With the new name of Mulo representing his new self, he ends up on a raft, riding Yemayá’s belly, with the question left to the audience of whether she lifted him to the United States, carried him back home, or took him into the belly of the sea.

“It’s extremely topical with the new policy toward Cuba and the international refugee crisis,” Hudson said. “It really fits.”

And, in a twist she never expected, it stars a 28-year-old female, Gaines, playing the 11-year-old Jesus/Mulo and a 30-year-old, Sabrina Garcia, portraying his 14-year-old partner-in-flight, Maya.

Hudson said she was won over by the way Gaines inhabited the character, to the point of making her think of Gaines as shorter than her, even though she is taller; that casting caused it to make sense, then, that Maya also be played by an adult.

With a 13-year-old sister, Garcia said, it wasn’t hard for her to understand the teen mentality.

“They think they are grown up and know everything. They’re falsely confident,” she said. “But they don’t know anything.”

Garcia describes Maya as “the ultimate little city teenager” who is sassy and “thinks she knows what she is doing and goes and does it.” She is building her boat, a raft, with plans to leave the island when she runs into Mulo. When she discovers they both had lost their mothers, she takes him under her wing and allows him onto her raft.

Kana Gaines, left, and Roxanne Tapia rehearse a scene from "Yemayah's Belly" at Teatro Paraguas. (Courtesy of Carla Garcia)

Kana Gaines, left, and Roxanne Tapia rehearse a scene from “Yemayah’s Belly” at Teatro Paraguas. (Courtesy of Carla Garcia)

Like the other two women in the five-person cast, Garcia takes on two roles, the second being Yemaya herself, who gives Jesus “a taste of the eternal.” (Argos MacCallum and Jonathan Harrell are the male cast members.)

Gaines technically doesn’t play two roles – just the two identities of Jesus/Mulo.

As for playing an 11-year-old boy, she enthused, “It’s fun!” Gaines said she’s enjoying the physical freedom, lacking all self-consciousness, that boys that age feel in their bodies. “I’m letting my shoulders hang and my arms sprawl,” she said.

Noting that she has taught children in the past, Gaines added that she didn’t find it hard to get inside the character’s head.

“Jesus has a big imagination and really big dreams,” she said. “All he sees around him is the mundane, the farm life in Cuba. He’s surrounded by poverty.”

After a hometown and family tragedy, he becomes a hardened version of himself, Mulo, who is convinced that all of his dreams will come true in America.

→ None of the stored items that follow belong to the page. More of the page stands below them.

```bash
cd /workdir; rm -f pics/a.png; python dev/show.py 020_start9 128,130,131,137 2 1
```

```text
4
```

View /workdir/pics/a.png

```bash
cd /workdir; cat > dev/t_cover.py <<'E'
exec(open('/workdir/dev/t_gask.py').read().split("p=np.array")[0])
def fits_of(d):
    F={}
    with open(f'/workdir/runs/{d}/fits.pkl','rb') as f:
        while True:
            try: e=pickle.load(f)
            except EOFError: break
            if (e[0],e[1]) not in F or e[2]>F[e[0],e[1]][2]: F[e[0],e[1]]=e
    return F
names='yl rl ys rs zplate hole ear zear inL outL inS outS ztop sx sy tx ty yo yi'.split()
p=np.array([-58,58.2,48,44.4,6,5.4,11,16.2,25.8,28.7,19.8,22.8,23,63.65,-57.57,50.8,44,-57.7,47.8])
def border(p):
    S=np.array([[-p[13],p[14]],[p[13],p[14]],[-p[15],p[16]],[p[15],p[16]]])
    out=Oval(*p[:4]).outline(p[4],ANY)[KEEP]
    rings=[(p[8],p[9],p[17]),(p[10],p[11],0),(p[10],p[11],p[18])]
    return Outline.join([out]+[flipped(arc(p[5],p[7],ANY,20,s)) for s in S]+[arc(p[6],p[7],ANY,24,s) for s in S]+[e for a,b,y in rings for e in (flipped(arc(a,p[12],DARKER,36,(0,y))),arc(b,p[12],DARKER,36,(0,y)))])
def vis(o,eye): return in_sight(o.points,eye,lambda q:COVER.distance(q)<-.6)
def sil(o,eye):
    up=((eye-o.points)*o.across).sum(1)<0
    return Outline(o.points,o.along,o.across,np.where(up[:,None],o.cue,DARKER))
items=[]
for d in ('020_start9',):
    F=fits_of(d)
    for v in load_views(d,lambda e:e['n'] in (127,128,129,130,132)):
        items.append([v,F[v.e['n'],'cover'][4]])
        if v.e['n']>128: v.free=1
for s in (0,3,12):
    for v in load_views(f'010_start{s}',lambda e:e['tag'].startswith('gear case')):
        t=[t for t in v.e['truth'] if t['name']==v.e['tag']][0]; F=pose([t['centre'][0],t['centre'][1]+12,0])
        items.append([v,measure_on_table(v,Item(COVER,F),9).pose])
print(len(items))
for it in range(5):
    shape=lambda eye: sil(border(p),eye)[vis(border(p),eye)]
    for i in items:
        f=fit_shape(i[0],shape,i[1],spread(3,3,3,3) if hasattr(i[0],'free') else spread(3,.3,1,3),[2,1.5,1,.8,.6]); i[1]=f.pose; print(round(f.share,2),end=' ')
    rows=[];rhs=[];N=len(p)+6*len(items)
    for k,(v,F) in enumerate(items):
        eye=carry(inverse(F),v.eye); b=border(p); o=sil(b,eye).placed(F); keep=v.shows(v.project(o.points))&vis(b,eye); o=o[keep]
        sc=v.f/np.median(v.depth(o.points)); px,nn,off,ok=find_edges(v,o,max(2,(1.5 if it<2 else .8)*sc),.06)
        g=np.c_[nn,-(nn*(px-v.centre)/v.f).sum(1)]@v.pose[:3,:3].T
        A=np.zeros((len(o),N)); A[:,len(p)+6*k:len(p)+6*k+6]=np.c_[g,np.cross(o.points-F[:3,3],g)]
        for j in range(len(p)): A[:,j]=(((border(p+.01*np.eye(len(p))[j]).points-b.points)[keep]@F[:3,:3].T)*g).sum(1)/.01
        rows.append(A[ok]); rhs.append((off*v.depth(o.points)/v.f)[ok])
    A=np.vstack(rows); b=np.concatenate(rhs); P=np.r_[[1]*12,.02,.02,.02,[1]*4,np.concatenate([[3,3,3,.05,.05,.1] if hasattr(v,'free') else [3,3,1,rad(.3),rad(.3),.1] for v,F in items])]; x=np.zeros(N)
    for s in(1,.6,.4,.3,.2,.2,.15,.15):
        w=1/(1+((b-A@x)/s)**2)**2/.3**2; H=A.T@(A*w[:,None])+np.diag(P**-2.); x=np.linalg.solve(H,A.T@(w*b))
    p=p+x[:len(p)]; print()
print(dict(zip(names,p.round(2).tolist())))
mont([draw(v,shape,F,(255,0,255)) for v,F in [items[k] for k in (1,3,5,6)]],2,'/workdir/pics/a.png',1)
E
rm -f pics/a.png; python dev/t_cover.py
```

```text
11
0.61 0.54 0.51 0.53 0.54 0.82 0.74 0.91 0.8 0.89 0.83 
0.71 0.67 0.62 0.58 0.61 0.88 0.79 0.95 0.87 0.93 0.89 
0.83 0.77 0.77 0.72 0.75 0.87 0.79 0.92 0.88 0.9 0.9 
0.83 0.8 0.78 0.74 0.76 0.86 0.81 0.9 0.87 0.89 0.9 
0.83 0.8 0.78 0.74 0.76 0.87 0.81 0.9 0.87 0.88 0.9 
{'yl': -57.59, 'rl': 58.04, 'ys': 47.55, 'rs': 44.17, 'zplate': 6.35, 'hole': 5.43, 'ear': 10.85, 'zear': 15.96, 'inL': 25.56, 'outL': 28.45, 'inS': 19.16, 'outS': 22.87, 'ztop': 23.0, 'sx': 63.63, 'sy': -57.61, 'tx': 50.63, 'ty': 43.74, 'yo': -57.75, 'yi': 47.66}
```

“He inhabits extremes to perform,” she said. “He is naive and childlike, courageous and fearless.”

At its heart, said Tapia, who plays the roles of Jesus’ mother and a shopkeeper, the story is about transformation.

From left, Argos MacCallum, Jonathan Harrell and Kana Gaines rehearse a scene in “Yemaya’s Belly.” (Courtesy of Carla Garcia)

From left, Argos MacCallum, Jonathan Harrell and Kana Gaines rehearse a scene in “Yemaya’s Belly.” (Courtesy of Carla Garcia)

“Everyone transforms in some way,” she said of the script. “It reveals how we are all connected. It’s about humanity.”

Hudson sees it as showing how we can’t abandon our past as we make our ways into the future, since we all are formed by where we came from. It also shows how we shape our own stories about ourselves, she said.

Discovery and perseverance in finding and reaching what you see as good in life is the message for Garcia and Gaines said “amen” to all her colleague’s ideas.

“The reason why I wanted to audition for Jesus,” she said, “is that I feel at heart it’s a play about feelings, the urge to turn from pain toward paradise, or some sense of comfort. I know that pattern.

“What is so interesting about the play is that you don’t know what happens at the end – it’s not clear-cut,” Gaines added. “That’s so true to life.”